After what seemed to be a busy couple of days schlepping all over Provence, my parents and I wanted to do something a little low key. We decided to visit Abbaye de Montmajour, a former Benedictine monastery built between the 10th and 13th centuries which wasn’t too far from our rental house. Though we didn’t intend to do a guided tour, we were told one was starting very shortly when we arrived. We decided to join it and I’m so glad we did. The abbey, while beautiful, doesn’t that have much explaining its history. I probably wouldn’t have appreciated the visit as much had I not done the guided tour (there might have been audio guides available but I can’t remember). The guide was very knowledgeable about the place and she even let us go into the subterranean crypt which was closed to the public for restoration work (though she made us promise not to tell anyone since she technically wasn’t allowed to do this).

    

Until the late Middle Ages, the rock Montmajour sits on was actually an island surrounded by marshes. People could only reach the island by boat. The place was used as a cemetery in which graves were carved into the rock. The graves are now empty but you can still see the outlines of the grave in the rock where the bodies once used to lay.

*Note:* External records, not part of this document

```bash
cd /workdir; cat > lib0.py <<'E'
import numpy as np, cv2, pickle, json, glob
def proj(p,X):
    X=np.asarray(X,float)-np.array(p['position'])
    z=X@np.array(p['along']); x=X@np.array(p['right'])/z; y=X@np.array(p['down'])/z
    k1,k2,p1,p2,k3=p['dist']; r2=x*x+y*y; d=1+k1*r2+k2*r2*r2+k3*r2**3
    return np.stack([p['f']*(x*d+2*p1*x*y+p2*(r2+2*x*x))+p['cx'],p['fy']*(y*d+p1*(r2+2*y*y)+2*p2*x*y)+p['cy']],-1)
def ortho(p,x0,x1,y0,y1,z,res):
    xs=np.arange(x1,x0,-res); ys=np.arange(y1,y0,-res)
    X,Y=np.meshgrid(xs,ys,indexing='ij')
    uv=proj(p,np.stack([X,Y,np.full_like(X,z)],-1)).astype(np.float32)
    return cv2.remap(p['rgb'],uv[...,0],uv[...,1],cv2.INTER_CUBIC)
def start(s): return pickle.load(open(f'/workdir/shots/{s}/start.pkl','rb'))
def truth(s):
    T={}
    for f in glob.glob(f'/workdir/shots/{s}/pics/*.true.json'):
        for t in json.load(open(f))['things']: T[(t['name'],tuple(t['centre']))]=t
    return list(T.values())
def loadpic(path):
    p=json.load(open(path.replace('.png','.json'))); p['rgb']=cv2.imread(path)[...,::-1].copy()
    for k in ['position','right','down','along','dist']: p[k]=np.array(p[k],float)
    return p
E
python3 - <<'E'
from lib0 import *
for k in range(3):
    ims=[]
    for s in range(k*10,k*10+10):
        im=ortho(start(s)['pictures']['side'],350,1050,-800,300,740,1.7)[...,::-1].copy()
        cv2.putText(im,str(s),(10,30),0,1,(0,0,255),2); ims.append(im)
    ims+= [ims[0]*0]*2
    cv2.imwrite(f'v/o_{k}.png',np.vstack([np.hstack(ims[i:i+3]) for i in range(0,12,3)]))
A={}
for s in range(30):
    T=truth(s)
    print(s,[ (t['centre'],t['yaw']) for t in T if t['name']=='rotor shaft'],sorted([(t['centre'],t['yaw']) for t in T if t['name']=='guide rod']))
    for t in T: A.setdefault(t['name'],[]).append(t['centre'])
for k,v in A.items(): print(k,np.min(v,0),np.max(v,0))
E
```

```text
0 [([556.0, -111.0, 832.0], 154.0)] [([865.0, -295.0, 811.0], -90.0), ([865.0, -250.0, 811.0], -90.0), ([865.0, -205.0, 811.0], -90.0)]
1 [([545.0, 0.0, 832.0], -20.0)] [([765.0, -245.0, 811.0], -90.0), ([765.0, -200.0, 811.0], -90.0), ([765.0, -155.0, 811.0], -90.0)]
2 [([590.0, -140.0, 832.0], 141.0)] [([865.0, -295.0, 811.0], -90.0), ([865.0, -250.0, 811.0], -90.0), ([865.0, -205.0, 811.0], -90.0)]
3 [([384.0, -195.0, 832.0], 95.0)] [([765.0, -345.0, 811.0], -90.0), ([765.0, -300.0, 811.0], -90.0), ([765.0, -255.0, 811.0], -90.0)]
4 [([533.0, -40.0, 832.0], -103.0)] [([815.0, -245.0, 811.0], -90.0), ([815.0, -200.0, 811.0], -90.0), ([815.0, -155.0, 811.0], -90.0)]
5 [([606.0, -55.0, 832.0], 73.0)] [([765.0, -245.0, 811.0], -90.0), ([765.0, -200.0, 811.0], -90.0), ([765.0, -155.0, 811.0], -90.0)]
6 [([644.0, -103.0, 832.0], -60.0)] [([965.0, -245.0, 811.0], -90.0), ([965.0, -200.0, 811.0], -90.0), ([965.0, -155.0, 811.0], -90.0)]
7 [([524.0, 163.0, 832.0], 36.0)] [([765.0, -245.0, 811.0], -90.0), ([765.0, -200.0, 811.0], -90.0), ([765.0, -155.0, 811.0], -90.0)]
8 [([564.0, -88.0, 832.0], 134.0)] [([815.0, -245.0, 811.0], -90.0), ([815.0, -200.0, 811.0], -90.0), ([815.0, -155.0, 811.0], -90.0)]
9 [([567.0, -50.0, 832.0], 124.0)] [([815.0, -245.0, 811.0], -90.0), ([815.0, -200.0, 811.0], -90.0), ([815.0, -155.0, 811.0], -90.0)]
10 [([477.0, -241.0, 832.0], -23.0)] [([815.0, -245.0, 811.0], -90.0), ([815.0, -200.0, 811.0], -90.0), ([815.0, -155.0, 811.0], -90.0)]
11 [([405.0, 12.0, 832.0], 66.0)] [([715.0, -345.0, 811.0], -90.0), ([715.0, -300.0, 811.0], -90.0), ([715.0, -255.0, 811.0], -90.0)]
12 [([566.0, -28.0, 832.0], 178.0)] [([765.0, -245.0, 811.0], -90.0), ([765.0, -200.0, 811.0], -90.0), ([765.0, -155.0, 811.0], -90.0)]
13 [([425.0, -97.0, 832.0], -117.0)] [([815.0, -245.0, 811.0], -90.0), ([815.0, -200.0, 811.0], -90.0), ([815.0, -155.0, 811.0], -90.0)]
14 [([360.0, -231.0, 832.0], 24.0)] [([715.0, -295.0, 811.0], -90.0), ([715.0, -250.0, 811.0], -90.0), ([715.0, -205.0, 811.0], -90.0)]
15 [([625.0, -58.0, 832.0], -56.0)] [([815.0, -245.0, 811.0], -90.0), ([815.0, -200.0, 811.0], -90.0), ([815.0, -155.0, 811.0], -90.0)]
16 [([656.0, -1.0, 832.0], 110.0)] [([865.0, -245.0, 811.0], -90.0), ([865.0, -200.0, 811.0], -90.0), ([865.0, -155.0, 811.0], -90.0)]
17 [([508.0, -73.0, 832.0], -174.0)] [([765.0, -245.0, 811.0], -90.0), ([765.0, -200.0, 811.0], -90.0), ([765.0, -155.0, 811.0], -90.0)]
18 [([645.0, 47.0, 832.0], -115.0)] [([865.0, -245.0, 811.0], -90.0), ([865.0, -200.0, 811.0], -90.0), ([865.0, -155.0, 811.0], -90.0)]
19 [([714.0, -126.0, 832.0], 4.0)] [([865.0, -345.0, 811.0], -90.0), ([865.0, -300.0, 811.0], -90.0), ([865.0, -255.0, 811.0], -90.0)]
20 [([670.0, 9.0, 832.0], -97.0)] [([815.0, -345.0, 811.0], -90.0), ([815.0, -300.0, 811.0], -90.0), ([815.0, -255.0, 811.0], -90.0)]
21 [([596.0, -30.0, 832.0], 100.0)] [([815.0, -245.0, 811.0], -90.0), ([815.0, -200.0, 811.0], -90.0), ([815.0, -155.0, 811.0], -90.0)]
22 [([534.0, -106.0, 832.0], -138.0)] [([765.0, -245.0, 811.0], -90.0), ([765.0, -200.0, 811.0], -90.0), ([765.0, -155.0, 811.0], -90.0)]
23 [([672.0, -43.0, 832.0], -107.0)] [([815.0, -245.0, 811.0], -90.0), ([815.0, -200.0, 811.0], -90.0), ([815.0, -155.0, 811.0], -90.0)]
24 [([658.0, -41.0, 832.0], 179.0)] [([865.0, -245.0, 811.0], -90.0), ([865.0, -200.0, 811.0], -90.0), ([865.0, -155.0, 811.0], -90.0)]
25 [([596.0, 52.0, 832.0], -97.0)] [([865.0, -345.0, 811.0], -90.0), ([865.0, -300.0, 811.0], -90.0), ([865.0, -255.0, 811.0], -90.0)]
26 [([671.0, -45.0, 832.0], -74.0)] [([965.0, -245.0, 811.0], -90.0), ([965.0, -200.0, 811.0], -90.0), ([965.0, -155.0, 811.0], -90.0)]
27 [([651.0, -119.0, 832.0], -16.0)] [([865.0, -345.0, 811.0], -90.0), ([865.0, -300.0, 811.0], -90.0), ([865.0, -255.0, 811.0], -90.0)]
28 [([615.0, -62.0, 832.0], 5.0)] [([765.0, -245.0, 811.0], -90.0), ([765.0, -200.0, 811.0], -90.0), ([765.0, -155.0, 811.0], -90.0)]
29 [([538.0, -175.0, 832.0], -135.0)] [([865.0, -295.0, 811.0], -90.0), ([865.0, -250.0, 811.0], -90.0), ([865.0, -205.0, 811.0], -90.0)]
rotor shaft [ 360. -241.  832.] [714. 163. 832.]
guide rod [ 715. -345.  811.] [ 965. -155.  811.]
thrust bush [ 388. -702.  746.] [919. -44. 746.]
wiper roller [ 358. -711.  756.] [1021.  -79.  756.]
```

The abbey’s “glory days” were in the 12th century. Over time, wars, plagues, famines, and people pillaging the countryside caused the abbey to be abandoned and it fell into ruins. It was officially secularized in 1786 when the last monks finally left and changed owners several times.

In 1840, the author Prosper Merimee (the guy who wrote the novel Carmen which then inspired George Bizet’s opera) put the monastery on the list of historical monuments which needed restoration work. Eventually, the French state claimed ownership of the abbey and it opened for tours to the public.

I didn’t take pictures inside the abbey because my camera does not do well with dim lighting. But I did take pictures of the cloisters.

   

   

   

While religious wedding ceremonies can’t take place in the abbey anymore (since it is now a secular place), you can rent the abbey out for wedding receptions. I took some pictures of the surrounding view. Imagine having the cocktail hour overlooking this picturesque scenery at dusk.

  

There was also a tower we could climb and while I hate circular, tower staircases, I went ahead and climbed it. Whenever my mother is around and there is anything that involves going up a million stairs, that is the first place my mother usually wanders off to. As my father joked, “Elle adore tout ce qui monte vers les cieux” (she loves everything that climbs toward the heavens, it sounds better in French.)

And here are more pictures of the surrounding view, including some of the Maurist monastery ruins. I have to say, that tower was rather frightening. There was an extra ledge/step running along the edge of the inside of the tower, allowing visitors to admire the view from higher up. However, in order to get up on the ledge, there was a gap between the main tower floor and the ledge, wide enough that a small child could have easily fallen through it. Definitely not safe for families with small kids! It was rather nerve-wracking being able to see high up we were.

    

   

   

We thought the tour was over after climbing the tower. However, the tour guide advised us there was still one more chapel to visit but it was across the street on private property and can only be seen with a tour guide (since they have the key to the fence that surrounds the chapel).

So here it is la Chapelle de Sainte Croix or aka the Chapel of the Holy Cross. I actually took some pictures of the empty graves here so you will understand what I was talking about earlier.